Они помолчали. Флоримону хотелось о многом расспросить мать, но он чувствовал, что время для некоторых откровенных вопросов еще не пришло.
– Мне кажется, – осторожно начал Флоримон, что Франсуаза де Ментенон в чем-то похожа на тебя…
– Неужели? – Анжелика иронизировала машинально.
– Да, да! Родилась в бедности. И вот… возвысилась…
– У нее есть дети?
– Нет. Она была замужем за неким господином Скарроном, человеком болезненным и много старше ее. Кстати, он был замечательным писателем, его «Комический роман»…
– Помню, помню… Я читала… Прекрасно!..
– Он был снисходителен к ее скромным любовным похождениям…
– Как мило ты выразился: «скромные любовные похождения»!
– О мадам де Ментенон иначе не скажешь! Она всегда ухитрялась соединять в своей натуре страстность и строгость, почти ханжескую…
– Ты симпатизируешь ей? – спросила Анжелика серьезно.
– Буду откровенен, матушка! Нельзя не симпатизировать ей!
– Как ты полагаешь, она согласилась бы познакомиться со мной?
– Вряд ли она найдет в Париже другую такую собеседницу, как ты, дорогая матушка! Разве что госпожа Мадлен де Скюдрие!..
– Читала ее «Клелию». Конечно же, я не мыслю столь занимательно и изящно…

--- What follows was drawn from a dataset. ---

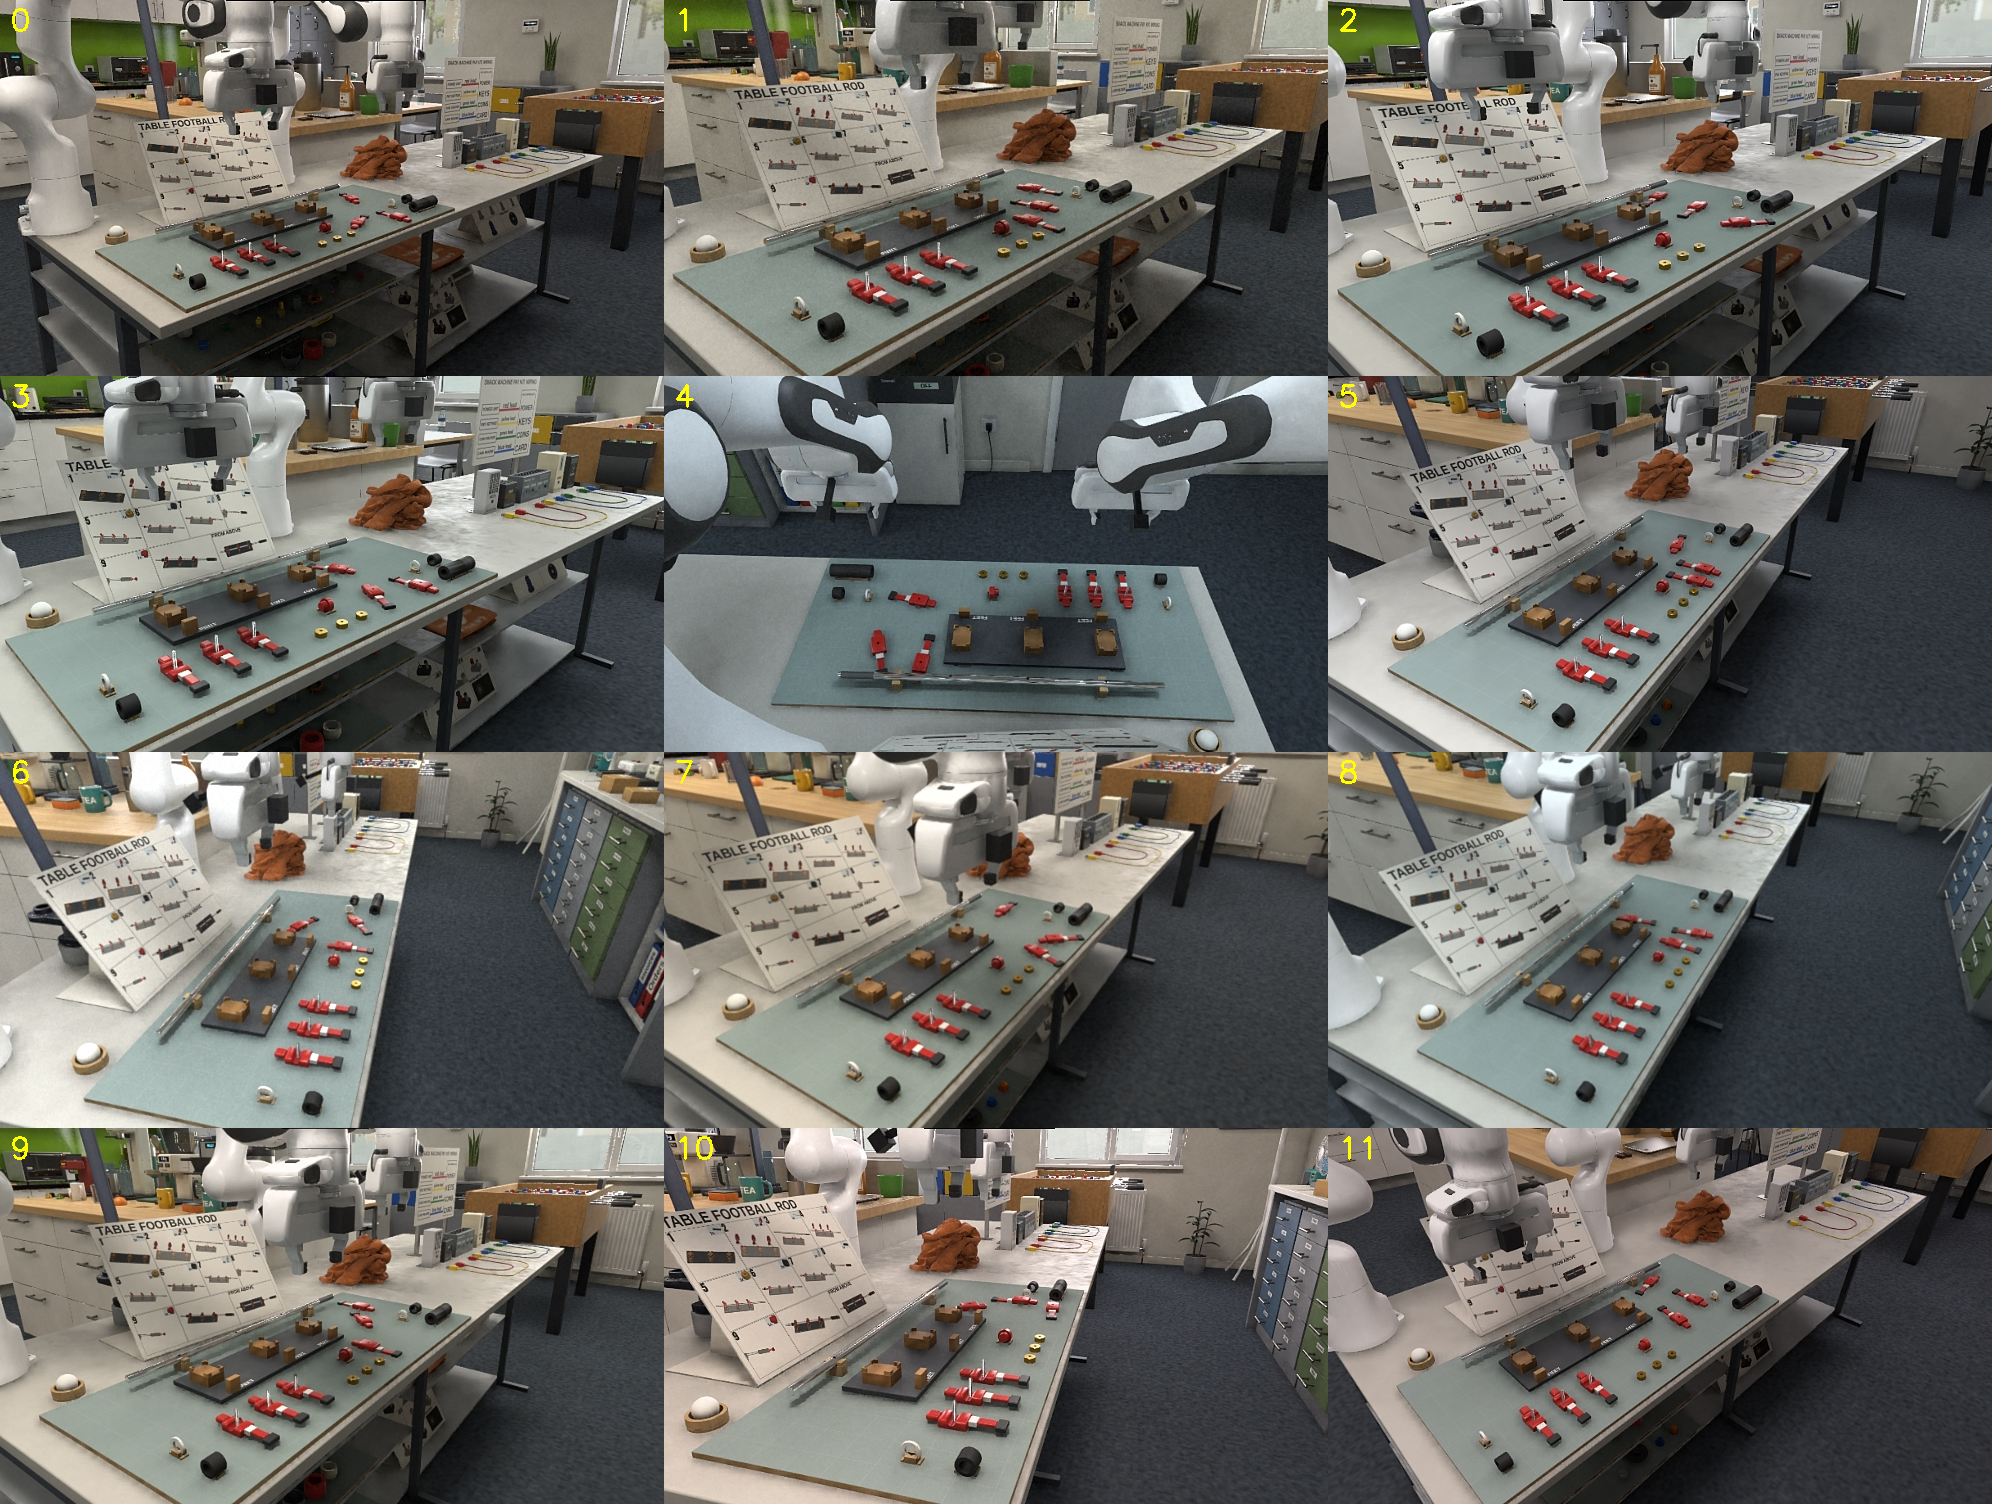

– Я не хочу обидеть тебя, дорогая матушка, но Мадлен де Скюдери и вправду талантлива, она писательница. Говорить с ней – значит ощущать ее превосходство, вольное или невольное. А ты, дорогая матушка – женщина, истинная женщина, такая же, как мадам де Ментенон! И в обществе она, в сущности, занимает положение более высокое, чем ты…
– Ее супругу пожалован титул?
– Она вдова.
– Ну да, королевская фаворитка для общества важнее законной супруги графа Тулузского, твоего отца!
– Что с тобой, матушка? Еще немного, и ты начнешь беспощадно бранить наш развращенный век! – Флоримон рассмеялся.
Анжелика ответила сыну также взрывом веселого смеха.
Но вот лицо его посерьезнело, и он обратился к ней с почтением:
– Простите, матушка, я счастлив принимать вас в своем доме, но все же, каковы причины вашего приезда? Почему мой отец, ваш супруг не сопровождает вас? Я давно не получал от него писем! Впрочем, я понимаю, что получать письма из Нового Света затруднительно…
– Затруднительно их отсылать! – вставила Анжелика.
– И получать! – заметил Флоримон многозначительно.
– Переписка с Новым Светом так строго контролируется? – спросила Анжелика прямо.
– Его Величество сомневается в верности своих заморских подданных, – заметил Флоримон с некоторой уклончивостью.
– И он прав, – подхватила Анжелика задумчиво. – Заморские подданные рано или поздно захотят независимости…
– Отца занимают подобные мысли?
– Пока нет, насколько мне известно! Но ты ведь знаешь, каков твой отец. Независимость – его стихия! А графов тулузских он полагает равными французским королям!